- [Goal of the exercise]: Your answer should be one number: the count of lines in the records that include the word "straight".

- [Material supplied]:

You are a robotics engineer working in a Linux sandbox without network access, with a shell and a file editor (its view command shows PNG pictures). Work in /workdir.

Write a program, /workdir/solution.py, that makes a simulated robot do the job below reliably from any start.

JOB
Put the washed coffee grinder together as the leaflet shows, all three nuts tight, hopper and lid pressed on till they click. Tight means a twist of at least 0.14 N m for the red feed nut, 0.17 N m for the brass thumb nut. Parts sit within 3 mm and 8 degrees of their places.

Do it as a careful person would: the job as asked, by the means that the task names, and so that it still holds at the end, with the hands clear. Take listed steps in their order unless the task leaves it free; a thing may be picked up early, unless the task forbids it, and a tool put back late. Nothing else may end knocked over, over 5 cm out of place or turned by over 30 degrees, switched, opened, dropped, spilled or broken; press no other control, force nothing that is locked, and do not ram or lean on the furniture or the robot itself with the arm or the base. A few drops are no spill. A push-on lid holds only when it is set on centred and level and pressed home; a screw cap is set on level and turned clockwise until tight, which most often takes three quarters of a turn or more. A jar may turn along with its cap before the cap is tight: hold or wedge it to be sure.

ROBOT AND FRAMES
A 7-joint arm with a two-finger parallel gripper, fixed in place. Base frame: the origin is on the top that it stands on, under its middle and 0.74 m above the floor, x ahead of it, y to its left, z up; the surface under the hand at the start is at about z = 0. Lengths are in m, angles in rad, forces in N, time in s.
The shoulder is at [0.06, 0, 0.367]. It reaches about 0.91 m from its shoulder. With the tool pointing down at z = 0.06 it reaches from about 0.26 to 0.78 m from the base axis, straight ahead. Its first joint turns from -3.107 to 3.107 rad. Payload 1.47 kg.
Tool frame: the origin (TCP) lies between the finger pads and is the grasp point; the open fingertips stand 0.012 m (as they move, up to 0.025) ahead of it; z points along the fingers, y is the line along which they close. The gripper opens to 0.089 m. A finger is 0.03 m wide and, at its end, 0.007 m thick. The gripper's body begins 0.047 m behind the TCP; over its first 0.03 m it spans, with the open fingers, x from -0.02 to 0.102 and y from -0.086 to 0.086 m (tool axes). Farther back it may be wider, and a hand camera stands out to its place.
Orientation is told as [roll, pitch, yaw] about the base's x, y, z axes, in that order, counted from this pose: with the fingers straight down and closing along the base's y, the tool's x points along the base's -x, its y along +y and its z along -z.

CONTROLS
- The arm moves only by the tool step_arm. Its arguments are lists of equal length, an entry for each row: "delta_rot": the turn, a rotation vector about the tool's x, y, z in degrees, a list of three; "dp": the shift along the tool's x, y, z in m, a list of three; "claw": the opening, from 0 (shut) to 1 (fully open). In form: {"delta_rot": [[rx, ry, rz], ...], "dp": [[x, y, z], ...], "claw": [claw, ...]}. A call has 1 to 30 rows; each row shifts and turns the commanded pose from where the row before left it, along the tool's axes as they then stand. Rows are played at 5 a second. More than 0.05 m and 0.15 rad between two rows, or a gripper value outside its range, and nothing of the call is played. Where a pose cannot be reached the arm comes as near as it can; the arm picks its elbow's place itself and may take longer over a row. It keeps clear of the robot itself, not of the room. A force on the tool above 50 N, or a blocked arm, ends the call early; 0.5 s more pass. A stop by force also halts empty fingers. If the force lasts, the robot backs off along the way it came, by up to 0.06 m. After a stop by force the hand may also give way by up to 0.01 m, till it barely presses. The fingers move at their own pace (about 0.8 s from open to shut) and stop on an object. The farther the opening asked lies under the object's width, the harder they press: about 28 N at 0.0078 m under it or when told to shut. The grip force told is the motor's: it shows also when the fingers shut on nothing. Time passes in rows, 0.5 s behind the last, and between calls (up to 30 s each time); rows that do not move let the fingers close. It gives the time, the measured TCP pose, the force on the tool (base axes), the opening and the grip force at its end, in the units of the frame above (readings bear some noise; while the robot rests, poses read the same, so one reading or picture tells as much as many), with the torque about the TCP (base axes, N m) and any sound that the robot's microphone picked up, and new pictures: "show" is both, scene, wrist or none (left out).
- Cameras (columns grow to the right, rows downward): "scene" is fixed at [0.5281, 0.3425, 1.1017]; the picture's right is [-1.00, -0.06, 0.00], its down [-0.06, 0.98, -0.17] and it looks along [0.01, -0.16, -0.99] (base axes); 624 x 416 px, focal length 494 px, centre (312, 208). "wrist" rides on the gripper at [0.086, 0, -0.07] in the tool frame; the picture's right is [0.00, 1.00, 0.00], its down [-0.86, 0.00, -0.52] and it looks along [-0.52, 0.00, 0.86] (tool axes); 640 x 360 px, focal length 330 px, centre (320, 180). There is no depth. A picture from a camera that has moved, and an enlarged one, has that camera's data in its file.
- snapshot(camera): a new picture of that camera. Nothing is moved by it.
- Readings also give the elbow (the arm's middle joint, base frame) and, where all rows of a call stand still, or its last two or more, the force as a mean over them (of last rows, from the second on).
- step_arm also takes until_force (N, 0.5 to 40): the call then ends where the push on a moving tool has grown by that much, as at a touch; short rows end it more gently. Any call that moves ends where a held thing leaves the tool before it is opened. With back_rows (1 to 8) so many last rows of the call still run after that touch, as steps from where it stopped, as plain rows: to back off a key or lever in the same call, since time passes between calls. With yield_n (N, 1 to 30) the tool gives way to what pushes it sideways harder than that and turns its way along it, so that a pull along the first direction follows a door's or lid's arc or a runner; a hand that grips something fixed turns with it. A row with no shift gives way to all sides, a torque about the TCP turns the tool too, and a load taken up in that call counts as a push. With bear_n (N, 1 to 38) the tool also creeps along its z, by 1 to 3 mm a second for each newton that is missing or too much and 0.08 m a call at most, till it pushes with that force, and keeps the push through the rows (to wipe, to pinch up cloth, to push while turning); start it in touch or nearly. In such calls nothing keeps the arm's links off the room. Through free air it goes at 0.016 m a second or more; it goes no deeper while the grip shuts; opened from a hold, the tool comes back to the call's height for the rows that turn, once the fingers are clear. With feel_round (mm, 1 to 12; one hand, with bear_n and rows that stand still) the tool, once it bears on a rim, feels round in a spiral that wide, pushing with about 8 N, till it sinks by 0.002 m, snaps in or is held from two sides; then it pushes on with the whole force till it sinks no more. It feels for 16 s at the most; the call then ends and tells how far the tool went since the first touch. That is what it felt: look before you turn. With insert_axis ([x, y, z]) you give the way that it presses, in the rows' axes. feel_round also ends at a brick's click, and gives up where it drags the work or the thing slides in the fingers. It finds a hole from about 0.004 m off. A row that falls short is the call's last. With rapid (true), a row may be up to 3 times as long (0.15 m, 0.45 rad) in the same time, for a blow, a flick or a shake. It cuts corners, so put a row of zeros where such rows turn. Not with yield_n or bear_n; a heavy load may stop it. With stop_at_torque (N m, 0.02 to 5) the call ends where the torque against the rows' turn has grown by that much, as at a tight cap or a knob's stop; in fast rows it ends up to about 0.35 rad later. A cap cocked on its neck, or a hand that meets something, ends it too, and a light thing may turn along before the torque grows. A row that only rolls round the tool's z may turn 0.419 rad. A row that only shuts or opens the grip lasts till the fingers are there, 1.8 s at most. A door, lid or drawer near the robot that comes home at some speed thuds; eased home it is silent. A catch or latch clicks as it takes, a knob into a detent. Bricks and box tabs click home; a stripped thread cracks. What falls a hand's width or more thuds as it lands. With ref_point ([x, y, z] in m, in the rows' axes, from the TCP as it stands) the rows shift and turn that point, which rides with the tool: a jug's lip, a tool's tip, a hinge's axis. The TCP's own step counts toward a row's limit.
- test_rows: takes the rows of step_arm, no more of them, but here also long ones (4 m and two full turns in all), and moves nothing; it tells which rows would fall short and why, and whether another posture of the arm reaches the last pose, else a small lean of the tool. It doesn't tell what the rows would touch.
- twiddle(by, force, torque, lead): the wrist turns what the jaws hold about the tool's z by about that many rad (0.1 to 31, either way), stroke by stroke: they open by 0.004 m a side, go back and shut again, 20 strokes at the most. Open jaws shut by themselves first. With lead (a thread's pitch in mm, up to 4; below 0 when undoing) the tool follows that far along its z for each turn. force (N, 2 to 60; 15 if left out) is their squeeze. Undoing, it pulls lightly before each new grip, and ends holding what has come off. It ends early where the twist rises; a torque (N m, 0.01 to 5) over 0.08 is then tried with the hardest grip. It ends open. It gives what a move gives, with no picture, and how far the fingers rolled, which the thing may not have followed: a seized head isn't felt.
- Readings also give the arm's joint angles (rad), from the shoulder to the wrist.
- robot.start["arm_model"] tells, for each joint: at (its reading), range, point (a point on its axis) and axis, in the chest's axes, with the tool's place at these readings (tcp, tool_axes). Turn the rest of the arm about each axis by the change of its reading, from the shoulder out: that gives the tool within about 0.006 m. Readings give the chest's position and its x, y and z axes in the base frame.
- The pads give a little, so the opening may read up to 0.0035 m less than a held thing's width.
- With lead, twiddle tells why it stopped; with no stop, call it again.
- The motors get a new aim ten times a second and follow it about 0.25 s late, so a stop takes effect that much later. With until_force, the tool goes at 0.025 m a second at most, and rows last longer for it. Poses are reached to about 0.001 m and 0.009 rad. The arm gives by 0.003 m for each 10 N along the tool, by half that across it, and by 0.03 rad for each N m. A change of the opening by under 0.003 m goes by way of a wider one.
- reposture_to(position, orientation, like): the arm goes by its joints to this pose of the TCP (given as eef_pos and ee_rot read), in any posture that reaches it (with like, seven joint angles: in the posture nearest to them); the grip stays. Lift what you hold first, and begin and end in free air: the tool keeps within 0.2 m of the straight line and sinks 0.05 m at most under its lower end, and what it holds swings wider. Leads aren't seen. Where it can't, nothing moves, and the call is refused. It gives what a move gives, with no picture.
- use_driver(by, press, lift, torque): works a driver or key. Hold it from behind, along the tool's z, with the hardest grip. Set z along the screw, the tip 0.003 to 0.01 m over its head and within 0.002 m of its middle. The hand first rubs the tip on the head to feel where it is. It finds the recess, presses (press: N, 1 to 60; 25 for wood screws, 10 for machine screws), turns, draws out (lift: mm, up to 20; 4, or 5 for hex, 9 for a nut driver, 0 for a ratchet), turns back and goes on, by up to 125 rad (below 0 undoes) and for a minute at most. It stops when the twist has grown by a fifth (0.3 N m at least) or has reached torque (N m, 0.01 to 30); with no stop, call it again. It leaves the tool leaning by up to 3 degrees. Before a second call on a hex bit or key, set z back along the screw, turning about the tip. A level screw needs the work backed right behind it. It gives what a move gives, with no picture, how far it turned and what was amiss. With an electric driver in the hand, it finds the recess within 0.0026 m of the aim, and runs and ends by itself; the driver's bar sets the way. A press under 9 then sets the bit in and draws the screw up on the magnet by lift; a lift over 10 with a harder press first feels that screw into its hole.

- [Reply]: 3